Archive for May 7th, 2021

Every iOS developer take-home coding challenge


I can load and parse your JSON.
I can download icons async.
I can show it in a TableView
just to show you that I’m able to.
I’ll go old school if you like it;
I can code it in UIKit.
I can code Objective-C,
if that’s what you expect of me.
You can catch { me } if you try;
I can code it SwiftUI.
I can code it with Combine:
receive(on: .main) and then assign.
I can read it with a Codable,
Local resource or downloadable.
I can code a search bar filter
or reload; I have the skill to!

I can code it every way
to go from model into view
But I have loads to do today
Can we just code things in an interview?

I’ve been looking for a new job lately, and I’ve found that about 80% of the take-home coding challenges I’ve been given amount to ‘Write an iOS app that reads the JSON from this URL or file, and displays it in a list, including the icons from the URLs in the JSON. There should be [some additional controls on the list and/or a detail screen shown when a list item is selected]. You may use [specific language and/or UI framework] but not [some other technology, and/or any external libraries].’

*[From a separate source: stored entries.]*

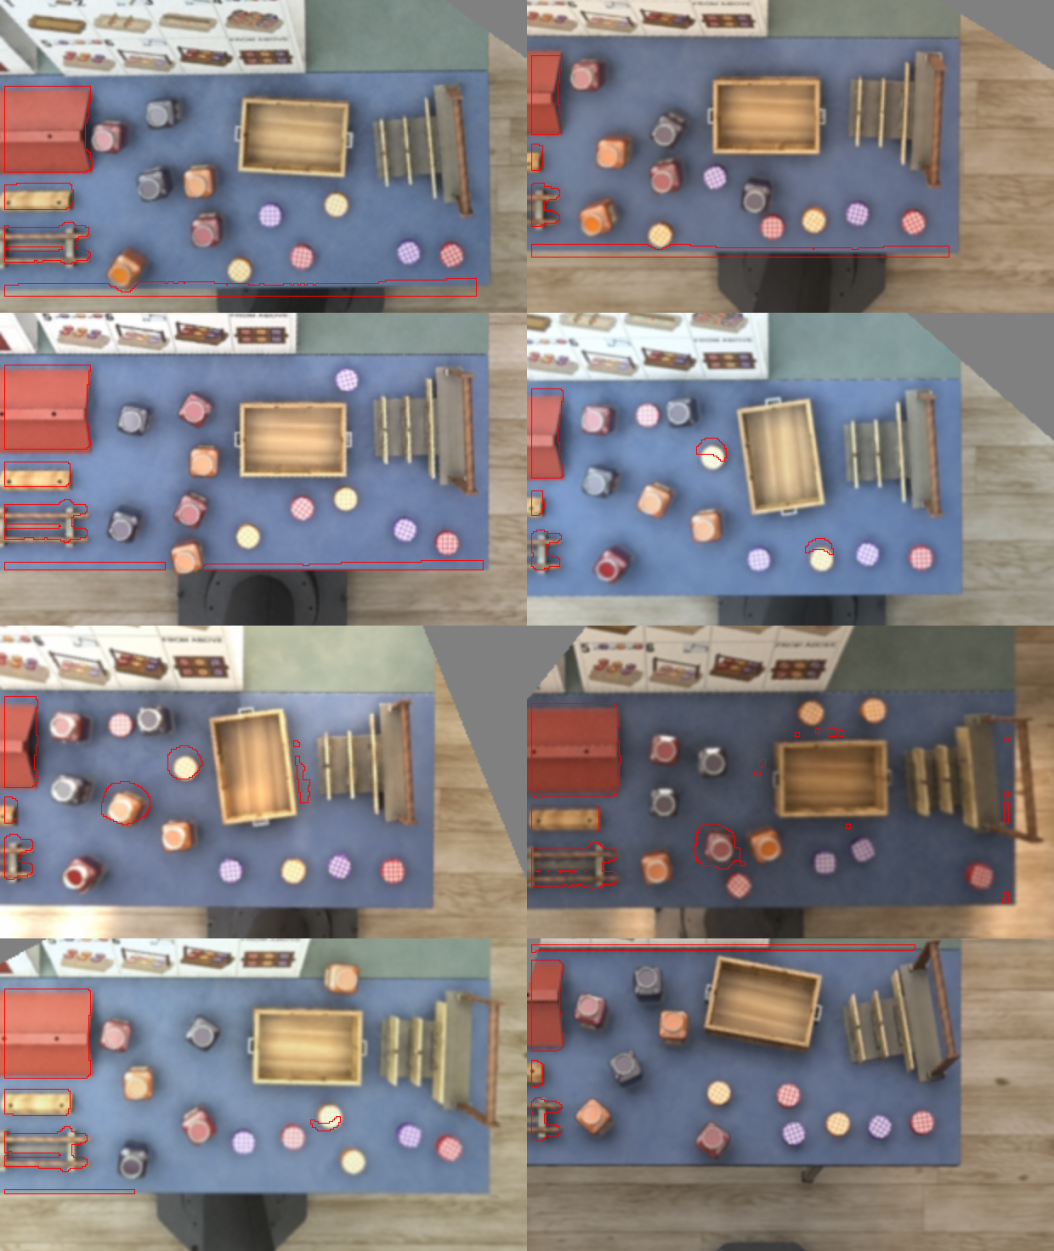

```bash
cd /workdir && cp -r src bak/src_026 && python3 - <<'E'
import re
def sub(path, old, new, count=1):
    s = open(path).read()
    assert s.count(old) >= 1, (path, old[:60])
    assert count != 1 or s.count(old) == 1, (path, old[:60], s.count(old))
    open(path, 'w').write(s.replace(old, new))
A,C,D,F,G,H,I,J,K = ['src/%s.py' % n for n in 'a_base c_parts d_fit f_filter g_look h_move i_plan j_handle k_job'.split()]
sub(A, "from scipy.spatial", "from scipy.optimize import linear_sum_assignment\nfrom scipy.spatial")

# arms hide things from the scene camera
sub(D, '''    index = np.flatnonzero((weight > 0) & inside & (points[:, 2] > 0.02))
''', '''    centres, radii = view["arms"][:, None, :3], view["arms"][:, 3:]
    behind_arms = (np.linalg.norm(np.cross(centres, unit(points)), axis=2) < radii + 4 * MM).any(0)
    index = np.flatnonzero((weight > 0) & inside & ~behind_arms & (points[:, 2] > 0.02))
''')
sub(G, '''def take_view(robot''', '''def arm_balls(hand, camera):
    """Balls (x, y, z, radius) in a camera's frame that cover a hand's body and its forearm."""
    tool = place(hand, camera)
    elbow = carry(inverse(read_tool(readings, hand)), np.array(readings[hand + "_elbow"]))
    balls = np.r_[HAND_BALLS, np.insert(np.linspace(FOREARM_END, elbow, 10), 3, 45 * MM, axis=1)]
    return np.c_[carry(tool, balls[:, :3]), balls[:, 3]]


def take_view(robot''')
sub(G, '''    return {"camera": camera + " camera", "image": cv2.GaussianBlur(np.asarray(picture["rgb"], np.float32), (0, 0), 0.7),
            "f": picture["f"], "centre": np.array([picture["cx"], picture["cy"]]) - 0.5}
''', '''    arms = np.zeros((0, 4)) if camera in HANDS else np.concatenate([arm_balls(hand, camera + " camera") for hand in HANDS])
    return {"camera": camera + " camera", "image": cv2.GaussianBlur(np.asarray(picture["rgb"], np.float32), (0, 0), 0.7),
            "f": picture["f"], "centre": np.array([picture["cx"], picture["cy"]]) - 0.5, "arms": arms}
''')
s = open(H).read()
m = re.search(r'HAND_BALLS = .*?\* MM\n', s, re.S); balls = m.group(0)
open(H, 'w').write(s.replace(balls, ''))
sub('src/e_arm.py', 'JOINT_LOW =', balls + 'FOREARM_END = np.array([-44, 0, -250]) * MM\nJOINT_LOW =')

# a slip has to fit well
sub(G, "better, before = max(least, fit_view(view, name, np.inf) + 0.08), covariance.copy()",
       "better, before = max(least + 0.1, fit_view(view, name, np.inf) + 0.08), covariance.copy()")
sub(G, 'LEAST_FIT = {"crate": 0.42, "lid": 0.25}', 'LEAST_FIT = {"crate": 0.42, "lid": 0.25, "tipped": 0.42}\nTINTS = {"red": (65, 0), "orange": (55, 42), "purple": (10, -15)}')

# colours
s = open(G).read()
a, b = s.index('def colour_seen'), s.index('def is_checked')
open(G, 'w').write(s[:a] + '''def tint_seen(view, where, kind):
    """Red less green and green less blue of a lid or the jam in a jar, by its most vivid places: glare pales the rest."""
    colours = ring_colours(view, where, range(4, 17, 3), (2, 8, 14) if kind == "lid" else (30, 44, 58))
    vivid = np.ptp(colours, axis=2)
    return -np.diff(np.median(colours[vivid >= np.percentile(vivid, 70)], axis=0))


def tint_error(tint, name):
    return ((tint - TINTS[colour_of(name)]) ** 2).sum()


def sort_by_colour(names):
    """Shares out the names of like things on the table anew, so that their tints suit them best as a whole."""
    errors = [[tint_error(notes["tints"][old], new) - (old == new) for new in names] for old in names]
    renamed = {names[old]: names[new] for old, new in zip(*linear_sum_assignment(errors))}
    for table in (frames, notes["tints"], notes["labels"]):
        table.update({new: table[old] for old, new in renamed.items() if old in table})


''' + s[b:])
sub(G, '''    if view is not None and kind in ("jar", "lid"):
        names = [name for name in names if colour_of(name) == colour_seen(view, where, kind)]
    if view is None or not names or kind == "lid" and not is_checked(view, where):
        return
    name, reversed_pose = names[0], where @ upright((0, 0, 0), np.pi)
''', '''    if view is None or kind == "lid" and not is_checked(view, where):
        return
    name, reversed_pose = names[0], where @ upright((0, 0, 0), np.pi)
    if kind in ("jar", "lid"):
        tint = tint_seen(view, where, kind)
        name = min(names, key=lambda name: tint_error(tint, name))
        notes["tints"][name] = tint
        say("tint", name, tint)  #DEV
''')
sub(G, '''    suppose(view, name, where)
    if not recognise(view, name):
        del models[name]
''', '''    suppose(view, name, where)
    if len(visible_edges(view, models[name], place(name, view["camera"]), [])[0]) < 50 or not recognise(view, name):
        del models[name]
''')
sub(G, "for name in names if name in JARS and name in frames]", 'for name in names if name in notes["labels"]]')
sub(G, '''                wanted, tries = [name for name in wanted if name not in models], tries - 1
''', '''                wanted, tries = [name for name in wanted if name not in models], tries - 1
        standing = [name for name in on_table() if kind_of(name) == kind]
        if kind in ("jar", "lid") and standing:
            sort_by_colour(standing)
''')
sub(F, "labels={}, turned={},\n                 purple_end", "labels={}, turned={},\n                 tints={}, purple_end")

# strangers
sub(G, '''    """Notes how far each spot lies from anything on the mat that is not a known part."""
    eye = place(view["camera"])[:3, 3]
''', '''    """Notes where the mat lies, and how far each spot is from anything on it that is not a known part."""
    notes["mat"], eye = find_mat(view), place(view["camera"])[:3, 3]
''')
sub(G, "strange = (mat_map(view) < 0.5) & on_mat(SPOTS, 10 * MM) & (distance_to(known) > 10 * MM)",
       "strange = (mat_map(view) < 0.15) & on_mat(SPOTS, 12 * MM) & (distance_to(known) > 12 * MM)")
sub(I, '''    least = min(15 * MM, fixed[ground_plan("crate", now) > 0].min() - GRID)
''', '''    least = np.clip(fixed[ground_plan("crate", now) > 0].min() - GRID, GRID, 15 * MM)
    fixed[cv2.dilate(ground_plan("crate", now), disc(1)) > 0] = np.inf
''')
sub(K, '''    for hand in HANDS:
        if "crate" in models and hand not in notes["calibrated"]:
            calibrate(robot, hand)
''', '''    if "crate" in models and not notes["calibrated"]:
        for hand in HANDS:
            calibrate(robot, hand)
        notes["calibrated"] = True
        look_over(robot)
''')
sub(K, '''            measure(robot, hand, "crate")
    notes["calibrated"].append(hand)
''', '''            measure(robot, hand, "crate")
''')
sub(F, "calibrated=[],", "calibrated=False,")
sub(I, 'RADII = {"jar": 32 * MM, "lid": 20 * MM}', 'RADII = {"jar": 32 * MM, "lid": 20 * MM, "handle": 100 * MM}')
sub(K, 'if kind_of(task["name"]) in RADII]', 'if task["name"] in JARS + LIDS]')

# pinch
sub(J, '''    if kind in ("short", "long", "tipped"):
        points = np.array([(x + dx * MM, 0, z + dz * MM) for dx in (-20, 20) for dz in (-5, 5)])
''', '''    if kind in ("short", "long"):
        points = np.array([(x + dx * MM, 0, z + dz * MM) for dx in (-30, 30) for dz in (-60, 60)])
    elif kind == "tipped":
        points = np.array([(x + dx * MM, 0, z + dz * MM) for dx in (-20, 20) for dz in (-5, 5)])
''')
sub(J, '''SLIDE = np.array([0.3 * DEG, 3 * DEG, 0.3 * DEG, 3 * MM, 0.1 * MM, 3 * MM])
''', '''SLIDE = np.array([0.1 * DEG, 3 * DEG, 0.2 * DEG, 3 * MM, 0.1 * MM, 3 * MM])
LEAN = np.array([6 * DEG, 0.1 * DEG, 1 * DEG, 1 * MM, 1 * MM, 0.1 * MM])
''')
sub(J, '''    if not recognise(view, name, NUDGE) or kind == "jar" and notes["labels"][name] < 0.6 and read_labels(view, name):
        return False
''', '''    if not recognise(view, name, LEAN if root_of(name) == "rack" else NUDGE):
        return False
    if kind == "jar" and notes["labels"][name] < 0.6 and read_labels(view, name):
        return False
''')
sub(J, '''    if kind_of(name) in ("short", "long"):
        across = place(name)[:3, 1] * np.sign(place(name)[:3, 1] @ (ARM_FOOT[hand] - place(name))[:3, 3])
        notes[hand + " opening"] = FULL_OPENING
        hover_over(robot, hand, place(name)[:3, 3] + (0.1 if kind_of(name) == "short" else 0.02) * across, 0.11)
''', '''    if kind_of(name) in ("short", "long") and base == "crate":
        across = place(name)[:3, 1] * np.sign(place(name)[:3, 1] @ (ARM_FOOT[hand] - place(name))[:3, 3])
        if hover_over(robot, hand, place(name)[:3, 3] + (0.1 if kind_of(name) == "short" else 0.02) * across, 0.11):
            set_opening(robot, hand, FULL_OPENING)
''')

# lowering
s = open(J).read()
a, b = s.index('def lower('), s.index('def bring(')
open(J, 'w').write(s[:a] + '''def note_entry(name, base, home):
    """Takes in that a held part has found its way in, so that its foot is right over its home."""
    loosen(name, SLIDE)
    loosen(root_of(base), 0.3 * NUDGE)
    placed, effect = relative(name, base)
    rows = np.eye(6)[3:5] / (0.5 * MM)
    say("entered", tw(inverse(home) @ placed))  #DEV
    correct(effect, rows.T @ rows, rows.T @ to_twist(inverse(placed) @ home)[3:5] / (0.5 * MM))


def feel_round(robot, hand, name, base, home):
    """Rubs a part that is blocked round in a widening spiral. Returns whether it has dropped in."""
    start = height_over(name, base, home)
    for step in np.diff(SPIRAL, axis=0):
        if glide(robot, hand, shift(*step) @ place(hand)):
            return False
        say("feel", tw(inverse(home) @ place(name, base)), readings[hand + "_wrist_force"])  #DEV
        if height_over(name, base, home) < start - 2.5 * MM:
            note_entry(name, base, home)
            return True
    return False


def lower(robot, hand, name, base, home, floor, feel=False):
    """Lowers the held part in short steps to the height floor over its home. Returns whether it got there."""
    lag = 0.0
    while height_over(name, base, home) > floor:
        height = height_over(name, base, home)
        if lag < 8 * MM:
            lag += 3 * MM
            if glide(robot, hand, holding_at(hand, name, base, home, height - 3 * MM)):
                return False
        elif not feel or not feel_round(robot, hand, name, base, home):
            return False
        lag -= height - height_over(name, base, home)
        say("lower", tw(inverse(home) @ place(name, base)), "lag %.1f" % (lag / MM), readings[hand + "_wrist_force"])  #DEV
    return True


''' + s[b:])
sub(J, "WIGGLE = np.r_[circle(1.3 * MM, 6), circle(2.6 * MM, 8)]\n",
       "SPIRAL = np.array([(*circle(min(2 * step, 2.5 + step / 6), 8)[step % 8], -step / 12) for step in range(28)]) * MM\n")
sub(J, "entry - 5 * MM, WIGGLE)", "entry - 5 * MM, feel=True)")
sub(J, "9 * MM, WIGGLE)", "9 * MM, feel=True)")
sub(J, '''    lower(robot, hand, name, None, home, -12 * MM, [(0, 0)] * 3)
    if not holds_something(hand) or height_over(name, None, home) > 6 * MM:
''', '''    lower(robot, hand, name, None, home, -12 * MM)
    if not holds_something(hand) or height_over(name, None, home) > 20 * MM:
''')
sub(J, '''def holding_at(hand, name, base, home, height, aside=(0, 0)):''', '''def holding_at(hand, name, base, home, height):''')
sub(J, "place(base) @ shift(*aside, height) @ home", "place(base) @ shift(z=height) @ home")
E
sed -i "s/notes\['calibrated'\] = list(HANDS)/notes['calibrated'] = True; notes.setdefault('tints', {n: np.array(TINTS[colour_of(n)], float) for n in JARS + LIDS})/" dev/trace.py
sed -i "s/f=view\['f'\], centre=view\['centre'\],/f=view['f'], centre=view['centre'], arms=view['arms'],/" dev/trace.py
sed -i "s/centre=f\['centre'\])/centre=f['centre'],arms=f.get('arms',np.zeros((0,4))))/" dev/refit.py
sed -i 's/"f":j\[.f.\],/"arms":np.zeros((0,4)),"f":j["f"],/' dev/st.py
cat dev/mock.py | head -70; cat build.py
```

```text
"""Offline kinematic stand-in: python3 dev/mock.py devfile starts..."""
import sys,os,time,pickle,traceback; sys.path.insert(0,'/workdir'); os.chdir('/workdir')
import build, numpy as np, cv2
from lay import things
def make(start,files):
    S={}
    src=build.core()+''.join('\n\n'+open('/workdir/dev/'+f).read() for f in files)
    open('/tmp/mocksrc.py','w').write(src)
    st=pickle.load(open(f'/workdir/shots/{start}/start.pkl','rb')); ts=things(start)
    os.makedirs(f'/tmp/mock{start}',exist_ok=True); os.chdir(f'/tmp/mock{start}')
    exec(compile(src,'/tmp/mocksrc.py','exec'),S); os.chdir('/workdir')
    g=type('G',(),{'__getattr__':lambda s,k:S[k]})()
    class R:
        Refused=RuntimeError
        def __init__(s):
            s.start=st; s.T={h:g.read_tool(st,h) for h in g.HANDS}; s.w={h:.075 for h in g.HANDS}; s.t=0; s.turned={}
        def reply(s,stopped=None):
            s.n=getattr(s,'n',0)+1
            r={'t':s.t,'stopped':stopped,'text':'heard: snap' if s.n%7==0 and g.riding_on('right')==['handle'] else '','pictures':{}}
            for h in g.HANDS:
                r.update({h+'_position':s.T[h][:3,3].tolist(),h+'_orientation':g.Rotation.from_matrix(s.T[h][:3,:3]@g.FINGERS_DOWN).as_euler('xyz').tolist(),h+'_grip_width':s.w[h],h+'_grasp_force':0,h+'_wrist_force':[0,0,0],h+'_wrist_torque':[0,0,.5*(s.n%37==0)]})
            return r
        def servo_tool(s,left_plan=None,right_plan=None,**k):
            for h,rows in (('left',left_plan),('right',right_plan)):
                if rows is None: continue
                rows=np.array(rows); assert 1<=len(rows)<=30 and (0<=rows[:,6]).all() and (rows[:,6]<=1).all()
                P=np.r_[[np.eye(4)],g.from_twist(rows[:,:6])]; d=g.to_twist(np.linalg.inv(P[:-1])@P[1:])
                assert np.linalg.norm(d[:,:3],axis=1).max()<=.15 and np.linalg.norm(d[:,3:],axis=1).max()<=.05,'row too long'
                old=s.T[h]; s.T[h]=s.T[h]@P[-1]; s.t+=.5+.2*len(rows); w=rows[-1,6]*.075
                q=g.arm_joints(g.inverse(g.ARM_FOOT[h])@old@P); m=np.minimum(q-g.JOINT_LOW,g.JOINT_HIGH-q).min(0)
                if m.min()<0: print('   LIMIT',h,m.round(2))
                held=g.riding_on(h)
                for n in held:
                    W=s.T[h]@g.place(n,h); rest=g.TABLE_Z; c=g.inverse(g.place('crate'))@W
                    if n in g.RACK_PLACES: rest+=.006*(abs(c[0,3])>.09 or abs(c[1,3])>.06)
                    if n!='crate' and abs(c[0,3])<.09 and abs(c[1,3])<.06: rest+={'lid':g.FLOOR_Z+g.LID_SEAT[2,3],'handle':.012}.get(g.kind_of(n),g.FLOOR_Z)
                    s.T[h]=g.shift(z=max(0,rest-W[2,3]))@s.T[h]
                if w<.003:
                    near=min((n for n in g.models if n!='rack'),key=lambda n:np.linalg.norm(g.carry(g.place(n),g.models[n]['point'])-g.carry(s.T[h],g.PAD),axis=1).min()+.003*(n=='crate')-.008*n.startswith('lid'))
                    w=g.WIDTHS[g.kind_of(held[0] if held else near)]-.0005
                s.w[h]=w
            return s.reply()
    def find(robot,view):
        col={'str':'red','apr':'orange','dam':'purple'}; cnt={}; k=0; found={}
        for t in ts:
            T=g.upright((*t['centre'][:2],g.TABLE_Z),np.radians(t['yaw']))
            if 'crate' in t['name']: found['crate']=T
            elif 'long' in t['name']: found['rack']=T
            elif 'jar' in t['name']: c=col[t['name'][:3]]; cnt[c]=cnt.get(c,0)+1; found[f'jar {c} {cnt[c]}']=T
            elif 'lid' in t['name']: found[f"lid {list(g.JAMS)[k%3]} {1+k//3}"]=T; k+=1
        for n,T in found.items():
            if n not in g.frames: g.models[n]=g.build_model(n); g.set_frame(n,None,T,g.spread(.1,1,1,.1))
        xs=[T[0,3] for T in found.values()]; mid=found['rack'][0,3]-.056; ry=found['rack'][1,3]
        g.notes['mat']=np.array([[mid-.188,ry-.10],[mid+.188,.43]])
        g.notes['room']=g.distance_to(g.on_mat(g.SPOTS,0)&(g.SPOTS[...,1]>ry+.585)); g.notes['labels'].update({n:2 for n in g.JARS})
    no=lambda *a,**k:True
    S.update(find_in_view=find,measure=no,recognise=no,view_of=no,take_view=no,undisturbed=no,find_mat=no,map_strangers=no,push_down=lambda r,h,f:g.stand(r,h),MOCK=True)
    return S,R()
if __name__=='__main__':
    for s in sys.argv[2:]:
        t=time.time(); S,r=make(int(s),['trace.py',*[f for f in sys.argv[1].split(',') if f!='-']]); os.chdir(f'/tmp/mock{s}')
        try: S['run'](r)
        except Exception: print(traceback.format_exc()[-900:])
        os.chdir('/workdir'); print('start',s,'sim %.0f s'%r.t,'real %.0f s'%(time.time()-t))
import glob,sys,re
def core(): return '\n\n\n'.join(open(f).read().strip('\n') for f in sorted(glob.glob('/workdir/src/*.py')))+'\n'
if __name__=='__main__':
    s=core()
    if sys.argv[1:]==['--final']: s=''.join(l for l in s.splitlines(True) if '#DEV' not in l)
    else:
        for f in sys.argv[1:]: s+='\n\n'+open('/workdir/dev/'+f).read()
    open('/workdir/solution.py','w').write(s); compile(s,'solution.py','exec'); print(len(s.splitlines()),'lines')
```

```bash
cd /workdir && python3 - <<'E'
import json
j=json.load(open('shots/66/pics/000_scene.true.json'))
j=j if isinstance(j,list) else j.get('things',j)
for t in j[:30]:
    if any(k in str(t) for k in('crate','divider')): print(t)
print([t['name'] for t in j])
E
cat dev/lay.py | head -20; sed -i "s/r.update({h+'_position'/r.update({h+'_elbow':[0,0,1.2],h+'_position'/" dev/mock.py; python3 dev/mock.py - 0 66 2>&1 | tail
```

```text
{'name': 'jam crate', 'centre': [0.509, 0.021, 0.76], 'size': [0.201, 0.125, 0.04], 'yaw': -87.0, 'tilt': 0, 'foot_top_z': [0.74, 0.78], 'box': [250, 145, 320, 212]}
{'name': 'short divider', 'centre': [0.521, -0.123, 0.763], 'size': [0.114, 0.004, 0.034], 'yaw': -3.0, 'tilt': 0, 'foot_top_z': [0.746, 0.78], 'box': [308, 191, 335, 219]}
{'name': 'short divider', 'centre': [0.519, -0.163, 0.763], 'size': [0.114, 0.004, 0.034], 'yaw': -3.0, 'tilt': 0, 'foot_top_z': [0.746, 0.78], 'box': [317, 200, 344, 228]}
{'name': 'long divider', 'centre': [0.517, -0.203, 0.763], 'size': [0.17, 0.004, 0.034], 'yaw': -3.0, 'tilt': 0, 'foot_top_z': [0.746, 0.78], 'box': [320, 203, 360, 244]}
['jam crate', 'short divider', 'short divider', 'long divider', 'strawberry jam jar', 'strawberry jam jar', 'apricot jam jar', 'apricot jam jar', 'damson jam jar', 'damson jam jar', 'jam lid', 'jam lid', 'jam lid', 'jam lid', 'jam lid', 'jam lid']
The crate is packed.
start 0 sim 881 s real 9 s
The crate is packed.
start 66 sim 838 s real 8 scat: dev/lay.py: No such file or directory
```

It’s time-consuming, and gets a bit boring after a while, especially when the requirements are just different enough that you can’t reuse much code from the previous challenges, but not different enough that you can learn something new. One company even had me do the whole thing twice, because they’d neglected to mention which UI technology they preferred the first time. Luckily, by then I had existing code for almost every combination, so I didn’t have to waste too much time on it.

This poem is meant to have a ‘Green Eggs and Ham‘ vibe, though I couldn’t come up with a good ‘Sam-I-Am’ part. The best I can do is:

I do not like this soul destroyer;
I do not like it, Sawyer-the-Employer!

or:

I do not like this coding prob’,
I do not like it, Bob-the-Job!

I did have a few take-home coding tests that were more interesting. One company had me implement a data structure I was not familiar with, so I got to learn about that. Another asked me to make specific changes (and any others that seemed necessary) in an existing codebase — a task much closer to what I’d likely be doing in an actual job.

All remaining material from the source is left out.